Kapuśniak
To mój awaryjny kapuśniak, gdy nie nie mam w domu słoika z kiszoną kapustą (ostatnio nastąpiła poprawa, nie muszę już kupować kiszonej kapusty, gdyż zaczęłam ją kisić sama). Mimo braku kwaśnego aromatu zupa jest pyszna, najlepsza odgrzana następnego dnia.
Składniki:
Składniki:
- około 1,5 kg białej kapusty
- 2 średniej wielkości marchewki
- około 250 g wędzonego boczku
- 4 duże ziemniaki
- 1 mała cebula
- łyżka margaryny
- mała pietruszka
- kawałek selera
- 2 liście laurowe
- 5 ziaren ziela angielskiego
- 1 łyżka wegety naturalnej
- sól, pieprz
- majeranek
- 1 łyżka mąki pszennej
- 2 litry wody
- Kapustę poszatkować na drobno - ja robię to na tartce.
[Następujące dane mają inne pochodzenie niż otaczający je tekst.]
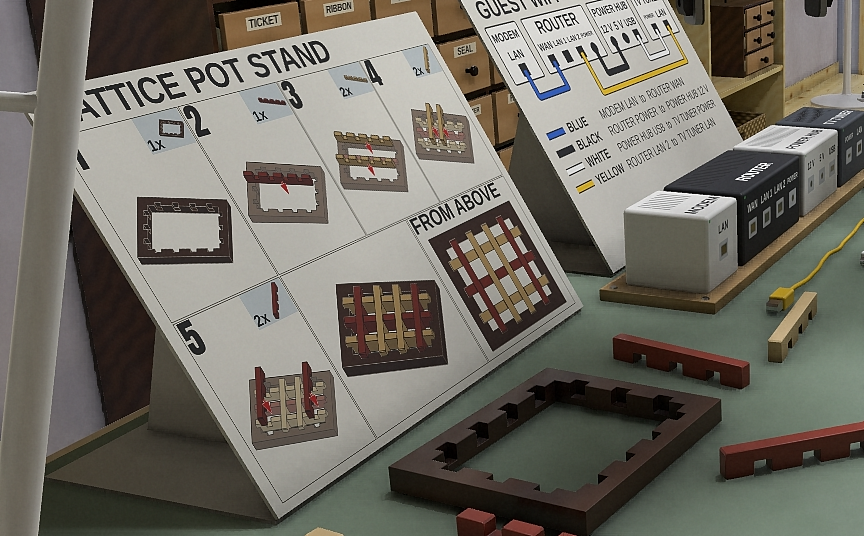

- Warzywa umyć a następnie obrać.
- Marchewkę, seler i pietruszkę zetrzeć na tartce (grube oczka).
- Ziemniaki pokroić w kostkę.
- Cebulę i wędzony boczek pokroić na kostkę.
- W dużym garnku rozpuścić margarynę, dodać boczek i cebulę, chwilę razem smażyć.
- Następnie dodać poszatkowaną kapustę i podsmażyć aż kapustka trochę zmięknie.
- Następnie do kapusty dodać starte warzywa, ziele angielskie i liście laurowe.
- Warzywa zalać wodą. Dodać wegetę naturalną, trochę soli i łyżkę majeranku.
- Gdy zupa się zagotuje dodać ziemniaki. Gotować na małym ogniu aż warzywa będą miękkie.
- Na patelni zarumienić mąkę pszenną, ostrożnie dodać wywaru z zupy, szybko wymieszać na jednolitą masę. Mąkę dodać do zupy.
- Zupę doprawiamy do smaku solą, pieprzem i majerankiem.